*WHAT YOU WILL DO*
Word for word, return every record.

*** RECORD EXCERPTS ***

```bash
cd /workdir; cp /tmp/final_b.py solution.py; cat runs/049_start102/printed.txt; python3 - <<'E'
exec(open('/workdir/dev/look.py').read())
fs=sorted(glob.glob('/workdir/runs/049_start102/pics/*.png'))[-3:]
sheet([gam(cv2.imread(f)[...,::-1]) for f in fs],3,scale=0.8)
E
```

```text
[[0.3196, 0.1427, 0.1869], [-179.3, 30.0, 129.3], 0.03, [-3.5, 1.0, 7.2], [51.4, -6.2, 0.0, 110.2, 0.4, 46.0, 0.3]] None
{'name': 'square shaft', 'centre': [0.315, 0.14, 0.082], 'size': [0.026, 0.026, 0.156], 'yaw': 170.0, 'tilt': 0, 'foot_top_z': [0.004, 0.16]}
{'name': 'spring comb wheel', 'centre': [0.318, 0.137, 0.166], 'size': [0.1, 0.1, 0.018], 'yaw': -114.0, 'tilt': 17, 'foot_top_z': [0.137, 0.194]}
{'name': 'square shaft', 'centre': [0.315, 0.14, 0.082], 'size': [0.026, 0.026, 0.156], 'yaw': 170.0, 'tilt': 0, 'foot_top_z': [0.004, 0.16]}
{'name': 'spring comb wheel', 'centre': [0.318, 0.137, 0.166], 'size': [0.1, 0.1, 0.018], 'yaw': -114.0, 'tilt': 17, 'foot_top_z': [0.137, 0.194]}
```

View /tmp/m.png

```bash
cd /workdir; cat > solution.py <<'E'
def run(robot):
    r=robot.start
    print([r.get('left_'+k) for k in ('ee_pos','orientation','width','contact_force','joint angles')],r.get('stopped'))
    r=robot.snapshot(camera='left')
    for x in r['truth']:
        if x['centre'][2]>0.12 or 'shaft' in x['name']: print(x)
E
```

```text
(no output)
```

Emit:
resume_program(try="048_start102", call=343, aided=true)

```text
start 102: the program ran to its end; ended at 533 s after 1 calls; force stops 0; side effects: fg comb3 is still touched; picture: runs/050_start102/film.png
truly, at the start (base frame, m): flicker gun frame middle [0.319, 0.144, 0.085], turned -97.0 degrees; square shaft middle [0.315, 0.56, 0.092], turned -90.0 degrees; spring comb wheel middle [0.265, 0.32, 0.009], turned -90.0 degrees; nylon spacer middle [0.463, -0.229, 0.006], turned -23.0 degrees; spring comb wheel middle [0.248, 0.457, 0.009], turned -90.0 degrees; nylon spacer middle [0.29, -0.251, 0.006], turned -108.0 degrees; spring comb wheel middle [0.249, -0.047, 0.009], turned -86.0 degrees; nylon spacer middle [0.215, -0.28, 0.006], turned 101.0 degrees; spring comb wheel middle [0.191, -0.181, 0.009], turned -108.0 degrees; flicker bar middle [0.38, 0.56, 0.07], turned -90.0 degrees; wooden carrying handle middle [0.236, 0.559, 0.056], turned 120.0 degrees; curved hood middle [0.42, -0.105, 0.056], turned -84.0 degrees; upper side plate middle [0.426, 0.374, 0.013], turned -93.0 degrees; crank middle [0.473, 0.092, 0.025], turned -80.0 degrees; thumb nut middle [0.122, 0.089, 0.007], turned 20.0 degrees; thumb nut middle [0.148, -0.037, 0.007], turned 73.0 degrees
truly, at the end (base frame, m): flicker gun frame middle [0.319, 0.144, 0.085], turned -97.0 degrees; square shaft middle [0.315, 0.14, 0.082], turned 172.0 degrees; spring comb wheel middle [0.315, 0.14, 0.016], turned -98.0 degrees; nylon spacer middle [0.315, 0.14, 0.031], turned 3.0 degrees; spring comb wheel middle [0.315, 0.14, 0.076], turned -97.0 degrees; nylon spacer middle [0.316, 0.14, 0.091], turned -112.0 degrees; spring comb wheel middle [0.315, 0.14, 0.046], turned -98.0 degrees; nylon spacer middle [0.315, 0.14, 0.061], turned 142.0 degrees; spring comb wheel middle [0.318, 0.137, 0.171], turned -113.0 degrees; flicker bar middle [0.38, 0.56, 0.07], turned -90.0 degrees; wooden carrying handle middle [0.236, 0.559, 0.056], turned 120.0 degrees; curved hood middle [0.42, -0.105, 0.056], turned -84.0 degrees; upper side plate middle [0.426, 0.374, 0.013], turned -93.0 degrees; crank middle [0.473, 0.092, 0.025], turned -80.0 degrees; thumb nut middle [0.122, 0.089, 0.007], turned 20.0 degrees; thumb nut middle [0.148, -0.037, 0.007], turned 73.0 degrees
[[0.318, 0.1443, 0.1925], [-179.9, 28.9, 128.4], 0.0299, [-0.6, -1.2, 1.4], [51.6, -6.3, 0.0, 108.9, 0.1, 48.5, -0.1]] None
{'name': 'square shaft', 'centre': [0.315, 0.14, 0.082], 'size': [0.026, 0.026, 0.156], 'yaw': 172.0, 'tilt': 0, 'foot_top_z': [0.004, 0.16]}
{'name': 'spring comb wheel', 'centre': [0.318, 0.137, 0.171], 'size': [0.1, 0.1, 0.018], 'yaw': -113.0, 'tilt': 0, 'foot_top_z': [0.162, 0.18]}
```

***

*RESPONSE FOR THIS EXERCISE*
```bash
cd /workdir; cp /tmp/final_b.py solution.py; cat runs/049_start102/printed.txt; python3 - <<'E'
exec(open('/workdir/dev/look.py').read())
fs=sorted(glob.glob('/workdir/runs/049_start102/pics/*.png'))[-3:]
sheet([gam(cv2.imread(f)[...,::-1]) for f in fs],3,scale=0.8)
E
```

```text
[[0.3196, 0.1427, 0.1869], [-179.3, 30.0, 129.3], 0.03, [-3.5, 1.0, 7.2], [51.4, -6.2, 0.0, 110.2, 0.4, 46.0, 0.3]] None
{'name': 'square shaft', 'centre': [0.315, 0.14, 0.082], 'size': [0.026, 0.026, 0.156], 'yaw': 170.0, 'tilt': 0, 'foot_top_z': [0.004, 0.16]}
{'name': 'spring comb wheel', 'centre': [0.318, 0.137, 0.166], 'size': [0.1, 0.1, 0.018], 'yaw': -114.0, 'tilt': 17, 'foot_top_z': [0.137, 0.194]}
{'name': 'square shaft', 'centre': [0.315, 0.14, 0.082], 'size': [0.026, 0.026, 0.156], 'yaw': 170.0, 'tilt': 0, 'foot_top_z': [0.004, 0.16]}
{'name': 'spring comb wheel', 'centre': [0.318, 0.137, 0.166], 'size': [0.1, 0.1, 0.018], 'yaw': -114.0, 'tilt': 17, 'foot_top_z': [0.137, 0.194]}
```

View /tmp/m.png

```bash
cd /workdir; cat > solution.py <<'E'
def run(robot):
    r=robot.start
    print([r.get('left_'+k) for k in ('ee_pos','orientation','width','contact_force','joint angles')],r.get('stopped'))
    r=robot.snapshot(camera='left')
    for x in r['truth']:
        if x['centre'][2]>0.12 or 'shaft' in x['name']: print(x)
E
```

```text
(no output)
```

Emit:
resume_program(try="048_start102", call=343, aided=true)

```text
start 102: the program ran to its end; ended at 533 s after 1 calls; force stops 0; side effects: fg comb3 is still touched; picture: runs/050_start102/film.png
truly, at the start (base frame, m): flicker gun frame middle [0.319, 0.144, 0.085], turned -97.0 degrees; square shaft middle [0.315, 0.56, 0.092], turned -90.0 degrees; spring comb wheel middle [0.265, 0.32, 0.009], turned -90.0 degrees; nylon spacer middle [0.463, -0.229, 0.006], turned -23.0 degrees; spring comb wheel middle [0.248, 0.457, 0.009], turned -90.0 degrees; nylon spacer middle [0.29, -0.251, 0.006], turned -108.0 degrees; spring comb wheel middle [0.249, -0.047, 0.009], turned -86.0 degrees; nylon spacer middle [0.215, -0.28, 0.006], turned 101.0 degrees; spring comb wheel middle [0.191, -0.181, 0.009], turned -108.0 degrees; flicker bar middle [0.38, 0.56, 0.07], turned -90.0 degrees; wooden carrying handle middle [0.236, 0.559, 0.056], turned 120.0 degrees; curved hood middle [0.42, -0.105, 0.056], turned -84.0 degrees; upper side plate middle [0.426, 0.374, 0.013], turned -93.0 degrees; crank middle [0.473, 0.092, 0.025], turned -80.0 degrees; thumb nut middle [0.122, 0.089, 0.007], turned 20.0 degrees; thumb nut middle [0.148, -0.037, 0.007], turned 73.0 degrees
truly, at the end (base frame, m): flicker gun frame middle [0.319, 0.144, 0.085], turned -97.0 degrees; square shaft middle [0.315, 0.14, 0.082], turned 172.0 degrees; spring comb wheel middle [0.315, 0.14, 0.016], turned -98.0 degrees; nylon spacer middle [0.315, 0.14, 0.031], turned 3.0 degrees; spring comb wheel middle [0.315, 0.14, 0.076], turned -97.0 degrees; nylon spacer middle [0.316, 0.14, 0.091], turned -112.0 degrees; spring comb wheel middle [0.315, 0.14, 0.046], turned -98.0 degrees; nylon spacer middle [0.315, 0.14, 0.061], turned 142.0 degrees; spring comb wheel middle [0.318, 0.137, 0.171], turned -113.0 degrees; flicker bar middle [0.38, 0.56, 0.07], turned -90.0 degrees; wooden carrying handle middle [0.236, 0.559, 0.056], turned 120.0 degrees; curved hood middle [0.42, -0.105, 0.056], turned -84.0 degrees; upper side plate middle [0.426, 0.374, 0.013], turned -93.0 degrees; crank middle [0.473, 0.092, 0.025], turned -80.0 degrees; thumb nut middle [0.122, 0.089, 0.007], turned 20.0 degrees; thumb nut middle [0.148, -0.037, 0.007], turned 73.0 degrees
[[0.318, 0.1443, 0.1925], [-179.9, 28.9, 128.4], 0.0299, [-0.6, -1.2, 1.4], [51.6, -6.3, 0.0, 108.9, 0.1, 48.5, -0.1]] None
{'name': 'square shaft', 'centre': [0.315, 0.14, 0.082], 'size': [0.026, 0.026, 0.156], 'yaw': 172.0, 'tilt': 0, 'foot_top_z': [0.004, 0.16]}
{'name': 'spring comb wheel', 'centre': [0.318, 0.137, 0.171], 'size': [0.1, 0.1, 0.018], 'yaw': -113.0, 'tilt': 0, 'foot_top_z': [0.162, 0.18]}
```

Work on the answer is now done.